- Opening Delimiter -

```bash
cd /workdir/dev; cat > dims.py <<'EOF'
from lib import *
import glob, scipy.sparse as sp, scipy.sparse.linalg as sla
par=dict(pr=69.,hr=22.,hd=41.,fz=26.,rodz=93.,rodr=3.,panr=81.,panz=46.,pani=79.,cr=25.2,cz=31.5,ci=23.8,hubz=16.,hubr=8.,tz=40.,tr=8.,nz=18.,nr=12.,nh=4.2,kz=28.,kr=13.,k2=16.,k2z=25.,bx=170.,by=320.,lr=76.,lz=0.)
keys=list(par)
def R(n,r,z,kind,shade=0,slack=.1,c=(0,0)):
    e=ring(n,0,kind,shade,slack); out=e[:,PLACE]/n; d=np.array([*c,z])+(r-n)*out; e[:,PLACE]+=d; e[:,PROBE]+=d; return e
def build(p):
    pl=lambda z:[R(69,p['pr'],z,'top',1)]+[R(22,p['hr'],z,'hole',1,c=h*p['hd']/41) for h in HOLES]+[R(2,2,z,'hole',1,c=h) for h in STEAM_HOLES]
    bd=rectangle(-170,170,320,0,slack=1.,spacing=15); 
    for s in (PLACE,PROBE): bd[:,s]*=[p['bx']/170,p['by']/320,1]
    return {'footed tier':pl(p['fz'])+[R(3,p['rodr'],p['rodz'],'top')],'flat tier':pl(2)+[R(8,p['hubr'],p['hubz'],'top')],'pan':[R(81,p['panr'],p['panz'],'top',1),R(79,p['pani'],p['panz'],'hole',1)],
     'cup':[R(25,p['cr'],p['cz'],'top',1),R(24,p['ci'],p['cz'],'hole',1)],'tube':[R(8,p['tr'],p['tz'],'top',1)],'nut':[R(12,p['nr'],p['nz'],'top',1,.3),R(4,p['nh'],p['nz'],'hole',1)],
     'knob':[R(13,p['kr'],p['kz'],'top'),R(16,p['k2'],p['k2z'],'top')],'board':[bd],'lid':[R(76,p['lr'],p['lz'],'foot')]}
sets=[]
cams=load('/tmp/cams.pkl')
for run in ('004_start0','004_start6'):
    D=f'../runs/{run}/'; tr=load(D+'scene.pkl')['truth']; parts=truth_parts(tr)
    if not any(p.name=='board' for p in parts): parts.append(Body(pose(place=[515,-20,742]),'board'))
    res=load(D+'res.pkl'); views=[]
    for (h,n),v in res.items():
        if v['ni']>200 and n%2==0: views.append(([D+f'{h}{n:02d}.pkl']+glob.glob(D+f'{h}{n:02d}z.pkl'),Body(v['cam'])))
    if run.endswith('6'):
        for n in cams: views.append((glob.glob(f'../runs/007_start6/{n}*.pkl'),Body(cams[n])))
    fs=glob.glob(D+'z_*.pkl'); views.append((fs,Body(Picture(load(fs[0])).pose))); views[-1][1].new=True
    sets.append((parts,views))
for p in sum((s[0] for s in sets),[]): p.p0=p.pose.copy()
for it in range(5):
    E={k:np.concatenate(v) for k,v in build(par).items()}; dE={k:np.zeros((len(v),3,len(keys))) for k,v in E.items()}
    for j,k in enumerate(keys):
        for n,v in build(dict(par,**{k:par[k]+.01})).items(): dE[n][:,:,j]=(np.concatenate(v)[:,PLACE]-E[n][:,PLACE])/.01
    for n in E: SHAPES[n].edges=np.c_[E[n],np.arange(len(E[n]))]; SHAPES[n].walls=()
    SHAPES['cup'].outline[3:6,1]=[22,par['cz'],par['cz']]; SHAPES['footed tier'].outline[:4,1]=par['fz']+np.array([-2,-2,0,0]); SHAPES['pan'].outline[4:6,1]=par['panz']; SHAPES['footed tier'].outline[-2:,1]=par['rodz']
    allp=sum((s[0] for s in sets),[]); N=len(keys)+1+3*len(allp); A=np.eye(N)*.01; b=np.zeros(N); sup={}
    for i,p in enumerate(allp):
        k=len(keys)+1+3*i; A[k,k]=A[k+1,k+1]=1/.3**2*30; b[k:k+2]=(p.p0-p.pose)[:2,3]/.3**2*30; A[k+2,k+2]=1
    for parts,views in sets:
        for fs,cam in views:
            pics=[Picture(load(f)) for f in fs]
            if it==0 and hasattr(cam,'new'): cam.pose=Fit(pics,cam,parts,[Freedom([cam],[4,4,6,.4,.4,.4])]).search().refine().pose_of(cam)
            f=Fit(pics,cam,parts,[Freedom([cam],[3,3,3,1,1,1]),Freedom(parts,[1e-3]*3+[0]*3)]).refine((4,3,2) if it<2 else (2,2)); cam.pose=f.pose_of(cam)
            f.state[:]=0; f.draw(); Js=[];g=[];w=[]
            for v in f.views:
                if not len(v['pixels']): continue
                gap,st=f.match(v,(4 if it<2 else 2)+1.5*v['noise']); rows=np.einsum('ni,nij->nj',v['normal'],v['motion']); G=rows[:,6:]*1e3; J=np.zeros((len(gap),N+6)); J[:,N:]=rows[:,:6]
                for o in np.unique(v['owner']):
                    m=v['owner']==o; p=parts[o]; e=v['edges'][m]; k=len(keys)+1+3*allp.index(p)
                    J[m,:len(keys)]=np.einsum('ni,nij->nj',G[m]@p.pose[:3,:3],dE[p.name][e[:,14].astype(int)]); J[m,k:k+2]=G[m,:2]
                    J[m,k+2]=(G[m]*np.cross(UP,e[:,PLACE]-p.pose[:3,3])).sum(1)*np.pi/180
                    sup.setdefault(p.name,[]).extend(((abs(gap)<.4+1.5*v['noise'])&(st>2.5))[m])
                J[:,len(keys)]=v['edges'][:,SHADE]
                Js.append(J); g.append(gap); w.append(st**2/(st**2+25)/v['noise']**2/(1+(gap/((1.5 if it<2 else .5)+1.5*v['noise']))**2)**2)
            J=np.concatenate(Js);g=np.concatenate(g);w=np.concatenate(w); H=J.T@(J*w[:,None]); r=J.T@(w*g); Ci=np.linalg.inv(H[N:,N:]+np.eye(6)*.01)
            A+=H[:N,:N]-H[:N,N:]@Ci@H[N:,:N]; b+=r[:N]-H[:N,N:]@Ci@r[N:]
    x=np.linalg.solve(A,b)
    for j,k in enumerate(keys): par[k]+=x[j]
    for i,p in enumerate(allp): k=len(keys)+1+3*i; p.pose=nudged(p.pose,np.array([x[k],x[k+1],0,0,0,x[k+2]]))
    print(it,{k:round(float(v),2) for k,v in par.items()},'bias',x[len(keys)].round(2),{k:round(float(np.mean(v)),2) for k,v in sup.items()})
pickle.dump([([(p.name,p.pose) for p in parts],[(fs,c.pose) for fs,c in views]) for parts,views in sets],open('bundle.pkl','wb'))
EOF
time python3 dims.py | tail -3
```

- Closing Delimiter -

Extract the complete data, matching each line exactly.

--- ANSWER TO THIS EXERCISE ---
```bash
cd /workdir/dev; cat > dims.py <<'EOF'
from lib import *
import glob, scipy.sparse as sp, scipy.sparse.linalg as sla
par=dict(pr=69.,hr=22.,hd=41.,fz=26.,rodz=93.,rodr=3.,panr=81.,panz=46.,pani=79.,cr=25.2,cz=31.5,ci=23.8,hubz=16.,hubr=8.,tz=40.,tr=8.,nz=18.,nr=12.,nh=4.2,kz=28.,kr=13.,k2=16.,k2z=25.,bx=170.,by=320.,lr=76.,lz=0.)
keys=list(par)
def R(n,r,z,kind,shade=0,slack=.1,c=(0,0)):
    e=ring(n,0,kind,shade,slack); out=e[:,PLACE]/n; d=np.array([*c,z])+(r-n)*out; e[:,PLACE]+=d; e[:,PROBE]+=d; return e
def build(p):
    pl=lambda z:[R(69,p['pr'],z,'top',1)]+[R(22,p['hr'],z,'hole',1,c=h*p['hd']/41) for h in HOLES]+[R(2,2,z,'hole',1,c=h) for h in STEAM_HOLES]
    bd=rectangle(-170,170,320,0,slack=1.,spacing=15); 
    for s in (PLACE,PROBE): bd[:,s]*=[p['bx']/170,p['by']/320,1]
    return {'footed tier':pl(p['fz'])+[R(3,p['rodr'],p['rodz'],'top')],'flat tier':pl(2)+[R(8,p['hubr'],p['hubz'],'top')],'pan':[R(81,p['panr'],p['panz'],'top',1),R(79,p['pani'],p['panz'],'hole',1)],
     'cup':[R(25,p['cr'],p['cz'],'top',1),R(24,p['ci'],p['cz'],'hole',1)],'tube':[R(8,p['tr'],p['tz'],'top',1)],'nut':[R(12,p['nr'],p['nz'],'top',1,.3),R(4,p['nh'],p['nz'],'hole',1)],
     'knob':[R(13,p['kr'],p['kz'],'top'),R(16,p['k2'],p['k2z'],'top')],'board':[bd],'lid':[R(76,p['lr'],p['lz'],'foot')]}
sets=[]
cams=load('/tmp/cams.pkl')
for run in ('004_start0','004_start6'):
    D=f'../runs/{run}/'; tr=load(D+'scene.pkl')['truth']; parts=truth_parts(tr)
    if not any(p.name=='board' for p in parts): parts.append(Body(pose(place=[515,-20,742]),'board'))
    res=load(D+'res.pkl'); views=[]
    for (h,n),v in res.items():
        if v['ni']>200 and n%2==0: views.append(([D+f'{h}{n:02d}.pkl']+glob.glob(D+f'{h}{n:02d}z.pkl'),Body(v['cam'])))
    if run.endswith('6'):
        for n in cams: views.append((glob.glob(f'../runs/007_start6/{n}*.pkl'),Body(cams[n])))
    fs=glob.glob(D+'z_*.pkl'); views.append((fs,Body(Picture(load(fs[0])).pose))); views[-1][1].new=True
    sets.append((parts,views))
for p in sum((s[0] for s in sets),[]): p.p0=p.pose.copy()
for it in range(5):
    E={k:np.concatenate(v) for k,v in build(par).items()}; dE={k:np.zeros((len(v),3,len(keys))) for k,v in E.items()}
    for j,k in enumerate(keys):
        for n,v in build(dict(par,**{k:par[k]+.01})).items(): dE[n][:,:,j]=(np.concatenate(v)[:,PLACE]-E[n][:,PLACE])/.01
    for n in E: SHAPES[n].edges=np.c_[E[n],np.arange(len(E[n]))]; SHAPES[n].walls=()
    SHAPES['cup'].outline[3:6,1]=[22,par['cz'],par['cz']]; SHAPES['footed tier'].outline[:4,1]=par['fz']+np.array([-2,-2,0,0]); SHAPES['pan'].outline[4:6,1]=par['panz']; SHAPES['footed tier'].outline[-2:,1]=par['rodz']
    allp=sum((s[0] for s in sets),[]); N=len(keys)+1+3*len(allp); A=np.eye(N)*.01; b=np.zeros(N); sup={}
    for i,p in enumerate(allp):
        k=len(keys)+1+3*i; A[k,k]=A[k+1,k+1]=1/.3**2*30; b[k:k+2]=(p.p0-p.pose)[:2,3]/.3**2*30; A[k+2,k+2]=1
    for parts,views in sets:
        for fs,cam in views:
            pics=[Picture(load(f)) for f in fs]
            if it==0 and hasattr(cam,'new'): cam.pose=Fit(pics,cam,parts,[Freedom([cam],[4,4,6,.4,.4,.4])]).search().refine().pose_of(cam)
            f=Fit(pics,cam,parts,[Freedom([cam],[3,3,3,1,1,1]),Freedom(parts,[1e-3]*3+[0]*3)]).refine((4,3,2) if it<2 else (2,2)); cam.pose=f.pose_of(cam)
            f.state[:]=0; f.draw(); Js=[];g=[];w=[]
            for v in f.views:
                if not len(v['pixels']): continue
                gap,st=f.match(v,(4 if it<2 else 2)+1.5*v['noise']); rows=np.einsum('ni,nij->nj',v['normal'],v['motion']); G=rows[:,6:]*1e3; J=np.zeros((len(gap),N+6)); J[:,N:]=rows[:,:6]
                for o in np.unique(v['owner']):
                    m=v['owner']==o; p=parts[o]; e=v['edges'][m]; k=len(keys)+1+3*allp.index(p)
                    J[m,:len(keys)]=np.einsum('ni,nij->nj',G[m]@p.pose[:3,:3],dE[p.name][e[:,14].astype(int)]); J[m,k:k+2]=G[m,:2]
                    J[m,k+2]=(G[m]*np.cross(UP,e[:,PLACE]-p.pose[:3,3])).sum(1)*np.pi/180
                    sup.setdefault(p.name,[]).extend(((abs(gap)<.4+1.5*v['noise'])&(st>2.5))[m])
                J[:,len(keys)]=v['edges'][:,SHADE]
                Js.append(J); g.append(gap); w.append(st**2/(st**2+25)/v['noise']**2/(1+(gap/((1.5 if it<2 else .5)+1.5*v['noise']))**2)**2)
            J=np.concatenate(Js);g=np.concatenate(g);w=np.concatenate(w); H=J.T@(J*w[:,None]); r=J.T@(w*g); Ci=np.linalg.inv(H[N:,N:]+np.eye(6)*.01)
            A+=H[:N,:N]-H[:N,N:]@Ci@H[N:,:N]; b+=r[:N]-H[:N,N:]@Ci@r[N:]
    x=np.linalg.solve(A,b)
    for j,k in enumerate(keys): par[k]+=x[j]
    for i,p in enumerate(allp): k=len(keys)+1+3*i; p.pose=nudged(p.pose,np.array([x[k],x[k+1],0,0,0,x[k+2]]))
    print(it,{k:round(float(v),2) for k,v in par.items()},'bias',x[len(keys)].round(2),{k:round(float(np.mean(v)),2) for k,v in sup.items()})
pickle.dump([([(p.name,p.pose) for p in parts],[(fs,c.pose) for fs,c in views]) for parts,views in sets],open('bundle.pkl','wb'))
EOF
time python3 dims.py | tail -3
```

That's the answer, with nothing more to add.